Waschen Sie die Säule mit S-Puffer A, bis die UV-absorbierende Grundlinie erreicht ist. Eluieren Sie die Granzyme mit einem linearen Natriumchlorid-Gradienten von 30 Millilitern, Granzym A eluiert bei etwa 650 millimolaren Natriumchlorid, Granzym B bei etwa 700 millimolaren Natriumchlorid und Granzym M bei etwa 750 millimolarem Natriumchlorid. Die granzymhaltigen Fraktionen werden gepoolt und in Spin-Filtern auf etwa 100 Mikromolare konzentriert, die konzentrierten Granzym-Präparate aliquotiert und bei minus 80 Grad Celsius gelagert.

Als nächstes analysieren Sie elucianische Fraktionen mit SDS-Seiten- und Chole-metrischen Assays, um die Chole-metrischen Assays durchzuführen, die kleine Granzymproben aus elluzischen Fraktionen oder konzentrierten Stämmen in 96 verteilen. Nun, flache Bodenplatten enthalten eine Positiv- und eine Negativkontrolle. Fügen Sie jeweils 100 Mikroliter Assay-Puffer hinzu.

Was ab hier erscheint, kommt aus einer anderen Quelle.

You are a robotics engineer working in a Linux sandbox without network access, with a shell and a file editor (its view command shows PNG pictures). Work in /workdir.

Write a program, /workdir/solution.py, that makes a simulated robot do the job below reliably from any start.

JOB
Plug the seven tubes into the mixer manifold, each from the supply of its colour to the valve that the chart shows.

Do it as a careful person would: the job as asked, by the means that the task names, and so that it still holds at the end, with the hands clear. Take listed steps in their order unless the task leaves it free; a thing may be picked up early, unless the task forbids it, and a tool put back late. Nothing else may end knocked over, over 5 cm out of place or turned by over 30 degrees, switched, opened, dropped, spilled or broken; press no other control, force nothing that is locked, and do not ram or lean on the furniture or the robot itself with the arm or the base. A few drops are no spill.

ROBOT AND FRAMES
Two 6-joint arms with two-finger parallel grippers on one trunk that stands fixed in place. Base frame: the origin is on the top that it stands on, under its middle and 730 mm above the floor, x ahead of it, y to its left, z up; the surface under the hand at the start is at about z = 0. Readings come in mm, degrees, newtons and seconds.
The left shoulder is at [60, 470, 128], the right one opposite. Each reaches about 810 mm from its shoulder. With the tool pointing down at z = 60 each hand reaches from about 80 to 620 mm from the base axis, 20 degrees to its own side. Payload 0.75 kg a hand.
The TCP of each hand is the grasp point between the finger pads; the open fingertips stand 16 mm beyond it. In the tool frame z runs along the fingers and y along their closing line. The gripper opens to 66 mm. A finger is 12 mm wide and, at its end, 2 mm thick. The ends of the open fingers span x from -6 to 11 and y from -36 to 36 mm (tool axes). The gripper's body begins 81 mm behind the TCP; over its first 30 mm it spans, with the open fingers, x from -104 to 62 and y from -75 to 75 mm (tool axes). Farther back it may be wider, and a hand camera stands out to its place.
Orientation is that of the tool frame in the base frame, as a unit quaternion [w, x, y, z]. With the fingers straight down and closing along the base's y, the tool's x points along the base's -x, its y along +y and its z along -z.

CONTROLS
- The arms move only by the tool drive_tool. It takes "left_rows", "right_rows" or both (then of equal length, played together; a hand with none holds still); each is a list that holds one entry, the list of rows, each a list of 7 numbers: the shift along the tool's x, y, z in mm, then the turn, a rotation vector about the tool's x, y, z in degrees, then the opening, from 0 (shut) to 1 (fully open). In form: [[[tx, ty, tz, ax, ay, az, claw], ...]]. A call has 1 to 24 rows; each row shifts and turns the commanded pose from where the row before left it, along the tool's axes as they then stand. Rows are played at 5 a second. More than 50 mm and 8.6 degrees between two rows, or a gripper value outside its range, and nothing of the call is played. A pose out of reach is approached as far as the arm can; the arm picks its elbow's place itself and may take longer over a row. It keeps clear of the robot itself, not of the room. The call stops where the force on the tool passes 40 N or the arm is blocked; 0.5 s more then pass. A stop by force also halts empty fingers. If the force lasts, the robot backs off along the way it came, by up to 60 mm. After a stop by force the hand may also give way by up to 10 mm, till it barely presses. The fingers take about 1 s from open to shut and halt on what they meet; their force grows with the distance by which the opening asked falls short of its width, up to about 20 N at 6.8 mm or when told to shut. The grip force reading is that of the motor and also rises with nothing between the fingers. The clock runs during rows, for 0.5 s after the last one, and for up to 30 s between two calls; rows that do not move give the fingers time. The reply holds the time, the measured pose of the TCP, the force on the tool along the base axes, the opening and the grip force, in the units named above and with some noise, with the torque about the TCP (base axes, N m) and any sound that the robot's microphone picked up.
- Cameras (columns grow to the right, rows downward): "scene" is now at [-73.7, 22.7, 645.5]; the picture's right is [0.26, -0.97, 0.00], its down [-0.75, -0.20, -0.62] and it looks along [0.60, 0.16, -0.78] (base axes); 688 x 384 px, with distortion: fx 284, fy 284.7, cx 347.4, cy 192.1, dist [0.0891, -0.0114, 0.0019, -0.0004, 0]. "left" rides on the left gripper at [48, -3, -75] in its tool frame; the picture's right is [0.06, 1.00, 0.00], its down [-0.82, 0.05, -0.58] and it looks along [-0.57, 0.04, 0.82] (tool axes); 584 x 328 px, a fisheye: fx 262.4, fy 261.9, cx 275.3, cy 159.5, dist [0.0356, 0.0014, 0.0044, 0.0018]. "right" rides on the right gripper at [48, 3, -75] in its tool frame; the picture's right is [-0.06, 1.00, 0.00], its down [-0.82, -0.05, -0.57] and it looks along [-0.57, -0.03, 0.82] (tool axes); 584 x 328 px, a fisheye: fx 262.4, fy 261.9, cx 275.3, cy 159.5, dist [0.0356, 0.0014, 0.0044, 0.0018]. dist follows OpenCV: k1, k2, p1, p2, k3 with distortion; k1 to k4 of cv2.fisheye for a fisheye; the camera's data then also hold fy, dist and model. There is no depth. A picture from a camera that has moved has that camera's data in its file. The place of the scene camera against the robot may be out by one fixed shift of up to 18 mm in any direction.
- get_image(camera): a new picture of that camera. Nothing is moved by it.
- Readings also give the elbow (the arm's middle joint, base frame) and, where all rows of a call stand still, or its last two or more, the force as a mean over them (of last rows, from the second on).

Platte 10 Minuten bei 37 Grad Celsius gut inkubieren. Messen Sie abschließend die optische Dichte bei 405 Nanometern in einem Mikroplatten-Reader. Dieses Protokoll wird hohe Ausbeuten an reinen Granzymen erzeugen, wie dieses repräsentative Kumasi-gefärbte SDS-Seitengel zeigt, das Granzyme BE aus der S-Säule zeigt.

Die rekombinanten Granzyme zeigen eine ähnliche Aktivität wie native Proteasepräparate, wie in diesem farbmetrischen Assay gezeigt, der die rekombinante und die native Granzym-B-Aktivität vergleicht. Wichtig ist, dass die Endo-H-Behandlung darauf hinweist, dass die in HEC 2 93 T-Zellen produzierten Granzyme vollständig glykosyliert sind. Die rekombinanten großen Enzyme sind in der Lage, makromolekulare Proteinsubstrate zu spalten, wie in diesem repräsentativen Granzym, einem Spaltassay unter Verwendung des bakteriellen Proteinsubstrats und der UOCD, gezeigt wird.

Hier verschwindet die Bande, die das gespaltene N-O-U-C-D darstellt, langsam mit zunehmender Granzymkonzentration. Nachdem Sie sich dieses Video angesehen haben, sollten Sie ein gutes Verständnis dafür haben, wie man vollständig glykosylierte und proaktive große Enzyme mit hoher Ausbeute in HK 2 93 T-Zellen herstellt.